¿Nueva narrativa o narrativa chilena actual?

Carlos Orellana - 1997

 

La ambigüedad, la falta de precisión y la confusión de criterios con respecto a cómo se configura este fenómeno de la llamada Nueva Narrativa Chilena, queda desde el principio de manifiesto aun antes de haber comenzado la discusión. En la convocatoria de los organizadores del Seminario se anticipa una suerte de proposición, no explícita aunque sí evidente: toda la publicidad previa ha sido acompañada con un montaje fotográfico donde figuran diecinueve rostros de escritores, y en el suplemento de Literatura y Libros de La Época, del domingo inmediatamente anterior a la inauguración del torneo, se publican entrevistas justamente a esos mismos diecinueve escritores. Sea que se diga o no de modo expreso, es evidente que tras esta insistencia hay claramente una opción.

La nómina es difícil de aceptar de buenas a primeras. No figuran en ella Diamela Eltit, Ana María del Río, Marcela Serrano, Alejandra Rojas. A primera vista, alguien podría atribuir estas inexplicables omisiones a un simple fenómeno de misoginia. Porque la exclusión de Alejandra Rojas podría atribuirse a lo reciente de su aparición en la escena literaria, y la de Marcela Serrano a las dudas que muchos tienen sobre sus verdaderos méritos literarios (a más de alguien-por lo general novelistas, es decir, competidores- se le ha escuchado alguna vez decir: "¿Marcela Serrano? ¡Por favor! ¡Estamos hablando de escritores!"), pero olvidar a Diamela Éltit y a Ana María del Río es casi inexcusable.

Pero, claro, también hay varones entre los ausentes. Carlos Cerda, Hernán Rivera Letelier, Rafael Gumucio. Del primero se supone -aun­que no se ha dicho- que el problema es que ya superó la barrera de los 50 años. ¿Pero y en cuanto al segundo? ¿Es tal vez el problema de la temática de sus libros? ¿Acaso esta solitaria incursión en las historias del universo obrero se considera ajena a los sustratos narrativos de la "nueva novelística"? Sería bueno escuchar las razones. ¿Y Gumucio? ¿Acaso por ser demasiado joven? Tiene la misma edad que Andrea Maturana y, como ella, ha publicado hasta la fecha sólo un libro de cuentos.

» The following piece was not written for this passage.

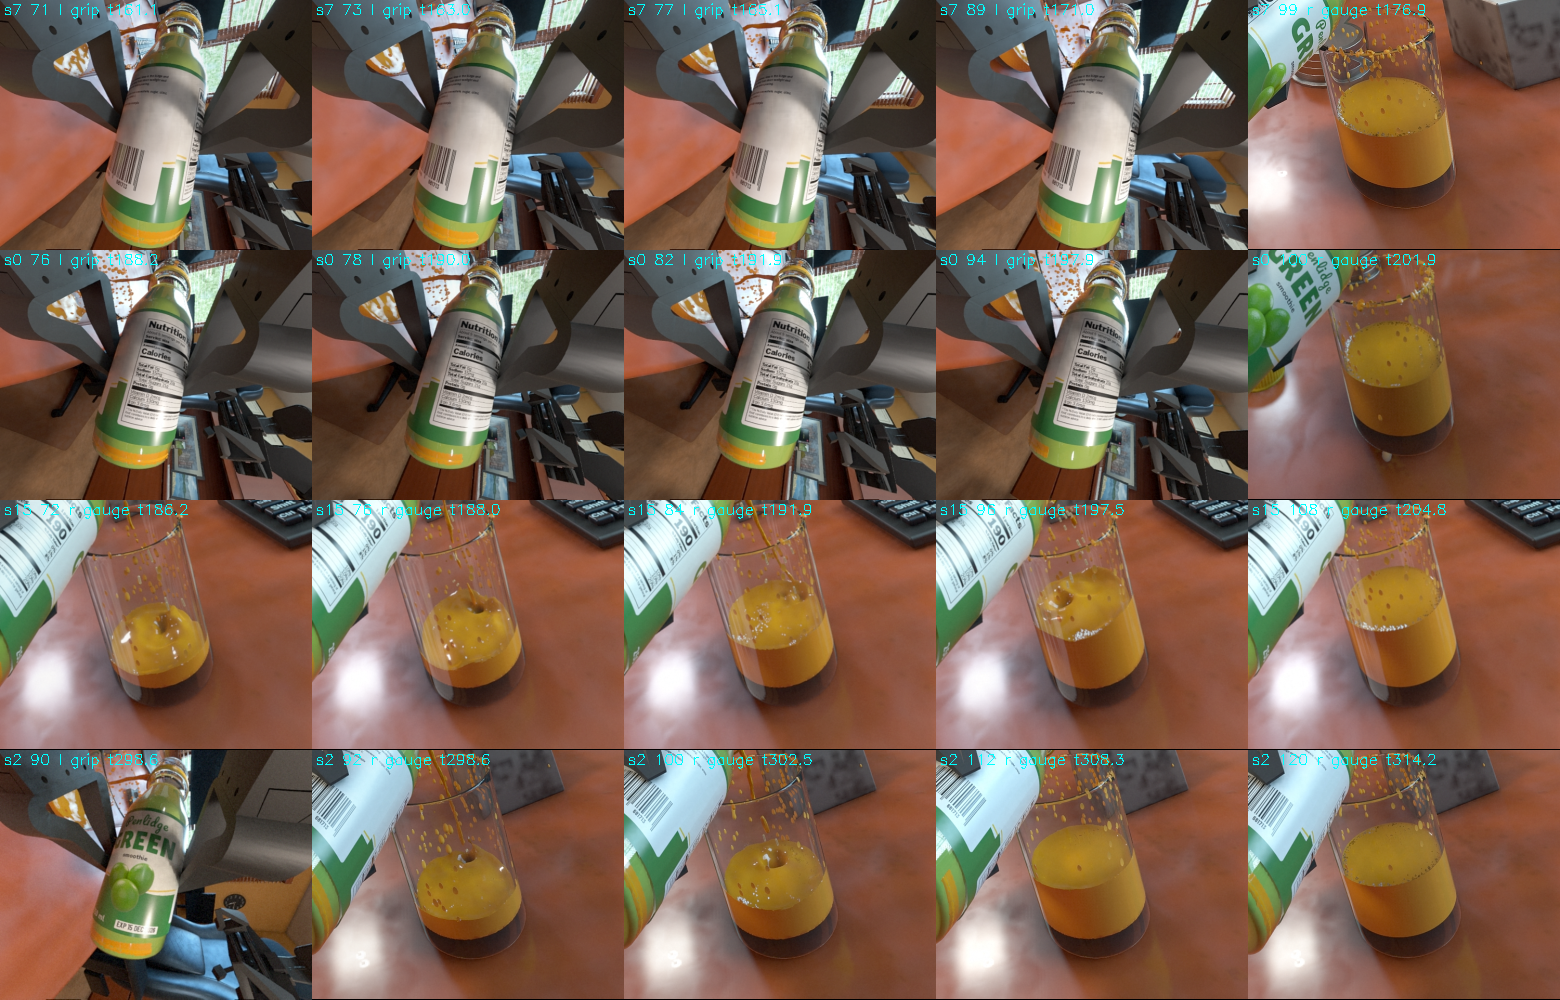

La discriminación por un problema de edad, en el primer ejemplo, podría entonces hacer pensar que el criterio con que se ha configurado el plantel de los elegidos se apoya en una tesis generacional. Tampoco es el caso, sin embargo. Basta comparar las edades y advertir, por ejemplo, que algunos autores como Darío Oses, Arturo Fontaine o Marco Antonio de la Parra bien podrían ser -por diferencia de edad- padres de Andrea Maturana.

La confusión no se despeja sino que se acentúa leyendo las respuestas de los 19 de la fama. Van desde las muy elaboradas y concienzudas de Roberto Ampuero hasta las irónicas y mínimas de Gonzalo Contreras, para quien, "con suerte", existe apenas "una narrativa", cuya característica sobresaliente es escribir "de corrido". Algunos, como Andrea Maturana, piensan que tal Nueva Narrativa "no existe", y que el hablar de ella corresponde al "afán de la gente, esa especie de necesidad de ponerle nombre a todo para ordenarlo". René Arcos piensa, por su parte, de modo categórico, que "la Nueva Narrativa es más un fenómeno editorial que un movimiento literario".

No le falta razón a Arcos. Porque la verdad estricta es que, aunque la denominación flotaba en el ambiente literario desde mediados de la década de los 80, quien la acuñó de modo explícito y la puso oficialmente en circulación, fue Jaime Collyer, en 1992, en un artículo publicado en la revista Apsi. El era, en ese entonces, editor de la editorial Planeta, y su desafiante anuncio de la llegada de este nuevo movimiento literario se apoyaba, no sólo en la realidad creadora de quienes él presumía que lo integraban, sino en las presuntas posibilidades editoriales que se habían abierto para estos nuevos narradores.

Collyer logró así algo que no era nuevo en la historia literaria, y no debe por lo tanto ni sorprender ni escandalizar a nadie. Todos saben, por ejemplo, que la denominación Generación del 50 fue una invención de Enrique Lafourcade, y que en una cierta medida la buena nueva de su existencia se propagó y arraigó gracias al apoyo de la entonces poderosa e influyente Editorial Zig-Zag. La noción, por otra parte, de boom de la narrativa latinoamericana fue un eslogan puesto en circulación y explotado a fondo por la editorial barcelonesa Seix Barral. Incluso algo de tanta aparente solvencia intelectual como el llamado movimiento de los Nuevos Filósofos en Francia, fue en tanto denominación el invento de una editora de Gallimard, la prestigiosa editorial parisina.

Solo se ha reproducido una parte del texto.